Wall-e

Hello, Wall·E!

“Out there
There’s a world outside of Yonkers
Way out there beyond this hick town, Barnaby
There’s a slick town, Barnaby
Out there
Full of shine and full of sparkle
Close your eyes and see it glisten, Barnaby
Listen, Barnaby…
Put on your Sunday clothes,
There’s lots of world out there…”

Plano general de la Tierra (por el ángulo americano, por supuesto) desde un satélite, probablemente abandonado en el caos espacial, en un viaje hacia un planeta árido, abandonado, invadido por la chatarra y la basura, donde un robot y una cucaracha indestructible conviven, sobreviviendo al paso del tiempo, a la contaminación y al cambio climático.

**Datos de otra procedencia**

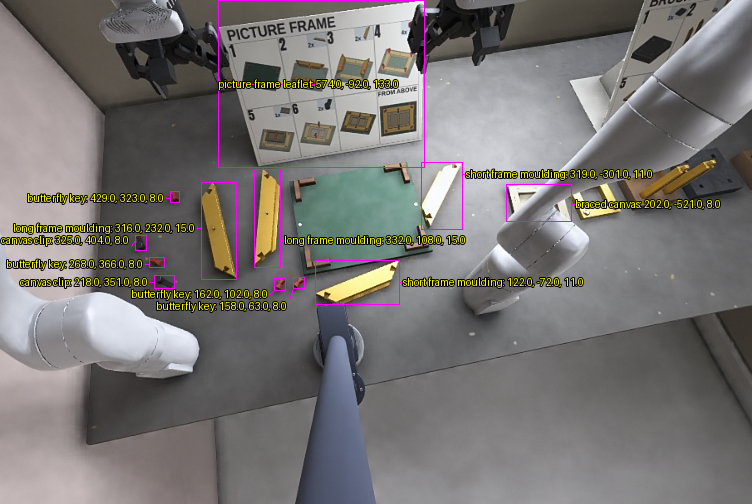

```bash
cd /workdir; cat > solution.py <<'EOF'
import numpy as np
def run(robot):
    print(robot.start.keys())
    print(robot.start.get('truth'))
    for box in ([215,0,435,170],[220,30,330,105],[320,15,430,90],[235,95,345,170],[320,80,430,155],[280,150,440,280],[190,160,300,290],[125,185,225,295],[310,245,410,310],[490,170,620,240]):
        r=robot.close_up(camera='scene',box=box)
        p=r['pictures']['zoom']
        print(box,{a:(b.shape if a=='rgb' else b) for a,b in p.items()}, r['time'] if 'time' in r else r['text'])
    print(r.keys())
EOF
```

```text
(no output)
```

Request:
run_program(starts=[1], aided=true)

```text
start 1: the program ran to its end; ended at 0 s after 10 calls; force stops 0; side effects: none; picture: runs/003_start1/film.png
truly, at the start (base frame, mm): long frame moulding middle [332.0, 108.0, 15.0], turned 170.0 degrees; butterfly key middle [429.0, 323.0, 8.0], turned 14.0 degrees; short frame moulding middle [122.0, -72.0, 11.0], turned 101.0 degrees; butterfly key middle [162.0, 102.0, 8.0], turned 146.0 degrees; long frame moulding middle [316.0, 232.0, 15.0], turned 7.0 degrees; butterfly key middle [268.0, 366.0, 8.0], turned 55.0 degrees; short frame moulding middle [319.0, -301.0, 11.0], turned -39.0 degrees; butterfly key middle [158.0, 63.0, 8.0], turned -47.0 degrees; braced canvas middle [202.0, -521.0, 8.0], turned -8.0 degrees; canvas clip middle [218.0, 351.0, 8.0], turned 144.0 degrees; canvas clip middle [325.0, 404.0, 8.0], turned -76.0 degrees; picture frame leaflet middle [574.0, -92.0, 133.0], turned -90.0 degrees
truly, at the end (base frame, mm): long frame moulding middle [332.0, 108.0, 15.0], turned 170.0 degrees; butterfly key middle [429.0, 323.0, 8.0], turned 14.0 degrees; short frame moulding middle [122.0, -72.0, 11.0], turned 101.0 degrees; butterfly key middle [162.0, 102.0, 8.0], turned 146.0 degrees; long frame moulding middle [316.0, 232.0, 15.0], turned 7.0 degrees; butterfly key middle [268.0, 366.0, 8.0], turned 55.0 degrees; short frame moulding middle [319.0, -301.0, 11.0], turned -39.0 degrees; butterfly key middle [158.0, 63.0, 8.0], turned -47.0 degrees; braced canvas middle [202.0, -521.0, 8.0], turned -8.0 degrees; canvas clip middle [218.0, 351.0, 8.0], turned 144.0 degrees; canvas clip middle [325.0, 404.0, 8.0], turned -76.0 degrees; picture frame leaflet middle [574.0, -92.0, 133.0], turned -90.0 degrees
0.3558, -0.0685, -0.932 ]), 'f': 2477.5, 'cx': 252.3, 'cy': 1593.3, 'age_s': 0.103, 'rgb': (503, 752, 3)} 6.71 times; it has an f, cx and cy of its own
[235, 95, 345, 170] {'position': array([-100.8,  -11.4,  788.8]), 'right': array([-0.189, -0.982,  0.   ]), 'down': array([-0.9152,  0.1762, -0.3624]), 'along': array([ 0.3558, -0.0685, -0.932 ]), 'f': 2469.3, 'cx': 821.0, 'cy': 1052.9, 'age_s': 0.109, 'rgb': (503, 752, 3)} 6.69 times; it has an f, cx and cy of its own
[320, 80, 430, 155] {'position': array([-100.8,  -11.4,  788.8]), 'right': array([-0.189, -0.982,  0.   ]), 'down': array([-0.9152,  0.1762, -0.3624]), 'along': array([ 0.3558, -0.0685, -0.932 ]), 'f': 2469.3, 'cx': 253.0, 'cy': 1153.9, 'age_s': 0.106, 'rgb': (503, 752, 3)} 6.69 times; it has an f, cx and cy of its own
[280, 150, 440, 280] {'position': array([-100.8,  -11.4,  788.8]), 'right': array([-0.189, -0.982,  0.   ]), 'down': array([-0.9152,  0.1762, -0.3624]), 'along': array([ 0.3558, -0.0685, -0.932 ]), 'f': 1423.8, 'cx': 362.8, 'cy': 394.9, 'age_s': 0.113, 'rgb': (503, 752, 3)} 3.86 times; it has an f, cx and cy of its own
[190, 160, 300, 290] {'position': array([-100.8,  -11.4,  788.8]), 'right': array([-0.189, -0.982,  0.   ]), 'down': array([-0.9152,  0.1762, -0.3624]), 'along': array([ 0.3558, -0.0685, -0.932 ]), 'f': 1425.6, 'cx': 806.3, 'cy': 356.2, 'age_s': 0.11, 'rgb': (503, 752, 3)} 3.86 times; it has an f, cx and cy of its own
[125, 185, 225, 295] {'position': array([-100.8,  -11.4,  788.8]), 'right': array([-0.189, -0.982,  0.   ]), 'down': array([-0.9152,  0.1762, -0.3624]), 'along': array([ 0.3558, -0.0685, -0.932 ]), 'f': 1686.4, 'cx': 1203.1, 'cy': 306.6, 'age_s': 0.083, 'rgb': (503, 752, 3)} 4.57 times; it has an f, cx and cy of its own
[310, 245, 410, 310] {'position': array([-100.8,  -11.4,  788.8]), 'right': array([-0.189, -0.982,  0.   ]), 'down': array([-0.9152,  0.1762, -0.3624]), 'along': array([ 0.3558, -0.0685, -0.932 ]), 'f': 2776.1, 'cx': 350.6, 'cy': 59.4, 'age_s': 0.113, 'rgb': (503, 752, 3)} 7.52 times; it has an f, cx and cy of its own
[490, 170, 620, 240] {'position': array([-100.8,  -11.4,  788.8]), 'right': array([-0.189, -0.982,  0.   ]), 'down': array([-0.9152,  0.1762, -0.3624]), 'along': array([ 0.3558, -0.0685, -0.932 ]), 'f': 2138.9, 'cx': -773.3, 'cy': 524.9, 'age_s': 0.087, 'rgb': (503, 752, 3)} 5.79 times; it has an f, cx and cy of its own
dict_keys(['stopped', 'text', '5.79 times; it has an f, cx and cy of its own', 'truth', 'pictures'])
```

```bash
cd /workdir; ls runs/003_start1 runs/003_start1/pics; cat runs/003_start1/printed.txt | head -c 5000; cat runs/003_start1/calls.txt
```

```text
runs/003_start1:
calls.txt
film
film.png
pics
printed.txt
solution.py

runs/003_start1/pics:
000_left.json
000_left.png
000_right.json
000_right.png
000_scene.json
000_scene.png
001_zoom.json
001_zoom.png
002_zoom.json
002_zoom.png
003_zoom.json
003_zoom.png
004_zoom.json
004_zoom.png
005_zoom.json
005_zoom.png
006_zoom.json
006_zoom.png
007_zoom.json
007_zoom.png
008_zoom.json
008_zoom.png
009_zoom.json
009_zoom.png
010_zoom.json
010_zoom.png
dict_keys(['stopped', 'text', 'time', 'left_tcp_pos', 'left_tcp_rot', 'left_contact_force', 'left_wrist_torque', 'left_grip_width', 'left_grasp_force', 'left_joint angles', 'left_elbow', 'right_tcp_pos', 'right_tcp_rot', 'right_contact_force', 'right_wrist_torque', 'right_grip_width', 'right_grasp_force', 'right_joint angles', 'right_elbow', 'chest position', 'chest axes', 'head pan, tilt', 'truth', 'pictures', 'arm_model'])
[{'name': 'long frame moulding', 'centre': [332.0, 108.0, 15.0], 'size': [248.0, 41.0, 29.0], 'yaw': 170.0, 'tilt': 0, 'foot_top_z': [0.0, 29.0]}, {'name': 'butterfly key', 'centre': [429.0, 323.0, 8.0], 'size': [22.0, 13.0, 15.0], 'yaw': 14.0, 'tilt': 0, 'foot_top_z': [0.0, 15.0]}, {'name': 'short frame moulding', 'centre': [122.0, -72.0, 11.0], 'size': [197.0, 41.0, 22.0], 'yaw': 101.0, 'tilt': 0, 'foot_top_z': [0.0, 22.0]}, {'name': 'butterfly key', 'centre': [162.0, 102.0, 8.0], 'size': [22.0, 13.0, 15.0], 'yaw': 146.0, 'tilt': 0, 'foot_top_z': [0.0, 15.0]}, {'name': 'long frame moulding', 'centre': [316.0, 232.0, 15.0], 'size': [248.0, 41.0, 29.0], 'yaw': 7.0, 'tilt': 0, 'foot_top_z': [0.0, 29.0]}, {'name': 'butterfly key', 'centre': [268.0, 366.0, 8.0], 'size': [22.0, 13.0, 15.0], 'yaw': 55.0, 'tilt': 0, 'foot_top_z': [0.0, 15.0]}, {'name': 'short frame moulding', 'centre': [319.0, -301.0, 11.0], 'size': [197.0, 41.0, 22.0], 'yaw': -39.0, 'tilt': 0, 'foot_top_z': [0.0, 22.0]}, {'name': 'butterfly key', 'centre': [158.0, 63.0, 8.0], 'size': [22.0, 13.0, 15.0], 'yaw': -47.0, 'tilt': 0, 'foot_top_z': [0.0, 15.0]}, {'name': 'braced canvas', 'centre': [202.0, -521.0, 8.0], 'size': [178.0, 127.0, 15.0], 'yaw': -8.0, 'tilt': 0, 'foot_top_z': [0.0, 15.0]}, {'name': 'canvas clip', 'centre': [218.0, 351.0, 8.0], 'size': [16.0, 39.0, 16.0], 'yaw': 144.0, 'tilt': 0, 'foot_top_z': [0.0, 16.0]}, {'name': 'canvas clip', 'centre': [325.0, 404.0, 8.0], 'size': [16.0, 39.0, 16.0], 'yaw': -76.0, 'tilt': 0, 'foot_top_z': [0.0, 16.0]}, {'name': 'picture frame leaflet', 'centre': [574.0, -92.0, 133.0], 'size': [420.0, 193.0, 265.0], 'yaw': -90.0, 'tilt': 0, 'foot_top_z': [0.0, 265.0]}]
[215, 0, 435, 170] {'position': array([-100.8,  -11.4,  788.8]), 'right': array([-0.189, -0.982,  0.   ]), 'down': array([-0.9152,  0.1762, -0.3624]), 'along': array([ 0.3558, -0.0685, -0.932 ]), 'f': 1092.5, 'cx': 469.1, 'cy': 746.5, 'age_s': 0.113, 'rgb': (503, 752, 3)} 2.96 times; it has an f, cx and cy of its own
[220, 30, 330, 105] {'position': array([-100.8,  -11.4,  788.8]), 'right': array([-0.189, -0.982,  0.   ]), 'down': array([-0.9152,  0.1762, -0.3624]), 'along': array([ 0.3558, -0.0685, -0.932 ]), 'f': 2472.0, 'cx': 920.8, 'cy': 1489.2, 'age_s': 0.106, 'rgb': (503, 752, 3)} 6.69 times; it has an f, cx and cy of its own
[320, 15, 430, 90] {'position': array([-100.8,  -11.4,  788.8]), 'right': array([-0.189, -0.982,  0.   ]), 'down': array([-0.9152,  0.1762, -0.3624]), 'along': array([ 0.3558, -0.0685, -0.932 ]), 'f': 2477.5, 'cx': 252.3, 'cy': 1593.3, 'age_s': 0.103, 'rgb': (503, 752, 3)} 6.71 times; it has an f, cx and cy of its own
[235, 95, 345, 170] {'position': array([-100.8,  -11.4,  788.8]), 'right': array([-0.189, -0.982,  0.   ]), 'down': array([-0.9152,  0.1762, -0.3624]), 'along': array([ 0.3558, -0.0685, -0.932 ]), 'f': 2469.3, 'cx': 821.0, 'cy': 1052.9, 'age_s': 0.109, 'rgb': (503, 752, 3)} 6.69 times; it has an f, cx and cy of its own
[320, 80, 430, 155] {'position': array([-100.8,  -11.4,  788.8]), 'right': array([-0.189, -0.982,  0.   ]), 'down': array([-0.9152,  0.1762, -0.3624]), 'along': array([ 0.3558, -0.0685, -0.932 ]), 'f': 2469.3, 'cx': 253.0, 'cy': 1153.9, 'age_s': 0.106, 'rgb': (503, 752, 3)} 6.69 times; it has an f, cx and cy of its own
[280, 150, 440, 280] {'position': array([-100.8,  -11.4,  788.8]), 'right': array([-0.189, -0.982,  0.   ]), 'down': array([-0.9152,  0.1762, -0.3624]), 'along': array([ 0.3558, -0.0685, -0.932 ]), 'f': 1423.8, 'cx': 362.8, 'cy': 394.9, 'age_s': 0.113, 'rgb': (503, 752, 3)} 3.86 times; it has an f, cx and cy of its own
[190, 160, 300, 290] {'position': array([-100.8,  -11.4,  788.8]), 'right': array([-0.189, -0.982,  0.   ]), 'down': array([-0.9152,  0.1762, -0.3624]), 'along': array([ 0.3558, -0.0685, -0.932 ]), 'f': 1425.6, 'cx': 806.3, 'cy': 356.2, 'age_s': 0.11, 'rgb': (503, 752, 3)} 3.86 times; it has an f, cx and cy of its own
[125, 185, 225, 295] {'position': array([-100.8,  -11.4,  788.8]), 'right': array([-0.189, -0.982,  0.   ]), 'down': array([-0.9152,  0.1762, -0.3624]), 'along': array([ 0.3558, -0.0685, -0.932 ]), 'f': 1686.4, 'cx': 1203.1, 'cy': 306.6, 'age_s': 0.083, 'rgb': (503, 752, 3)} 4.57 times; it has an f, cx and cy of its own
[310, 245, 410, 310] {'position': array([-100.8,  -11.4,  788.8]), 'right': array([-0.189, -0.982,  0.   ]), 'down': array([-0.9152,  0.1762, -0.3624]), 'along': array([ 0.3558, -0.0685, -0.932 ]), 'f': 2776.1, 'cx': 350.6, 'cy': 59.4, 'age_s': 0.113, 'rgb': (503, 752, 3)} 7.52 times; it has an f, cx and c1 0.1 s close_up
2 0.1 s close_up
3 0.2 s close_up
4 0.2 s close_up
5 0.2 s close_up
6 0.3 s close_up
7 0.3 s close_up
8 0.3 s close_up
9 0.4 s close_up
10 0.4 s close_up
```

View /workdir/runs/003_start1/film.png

Wall·E es trabajador y metódico, está programado para amontonar basura. Su mundo está en su ciudad de gigantescos rascacielos de residuos que él mismo va compactando y elevando bloque a bloque, recogiendo todo lo que en algún momento ha quedado abandonado por una sociedad de usar y tirar que parece haber huído despavorida. Los residuos de un mundo presuntamente moderno se convierten en juguetes y curiosidades que con mimo atesora en su vivienda, en el corazón de una máquina tan muerta como todo lo que hay alrededor.

Si nos preguntamos cómo Wall·E y la cucaracha han logrado sobrevivir en soledad, digamos que de sobra es conocido que el repulsivo insecto es indestructible, y que el robot se alimenta de energía solar bien dosificada y de impulso emocional procedente de una vieja cinta VHS que le transmite alegría y esperanza. Éste, por muy máquina que sea, entiende que más allá de aquello para lo que lo han programado, hay algo, un baile, una música, una canción, una vestimenta especial para los domingos… y una mano que entrelazar con su pezuña de acero.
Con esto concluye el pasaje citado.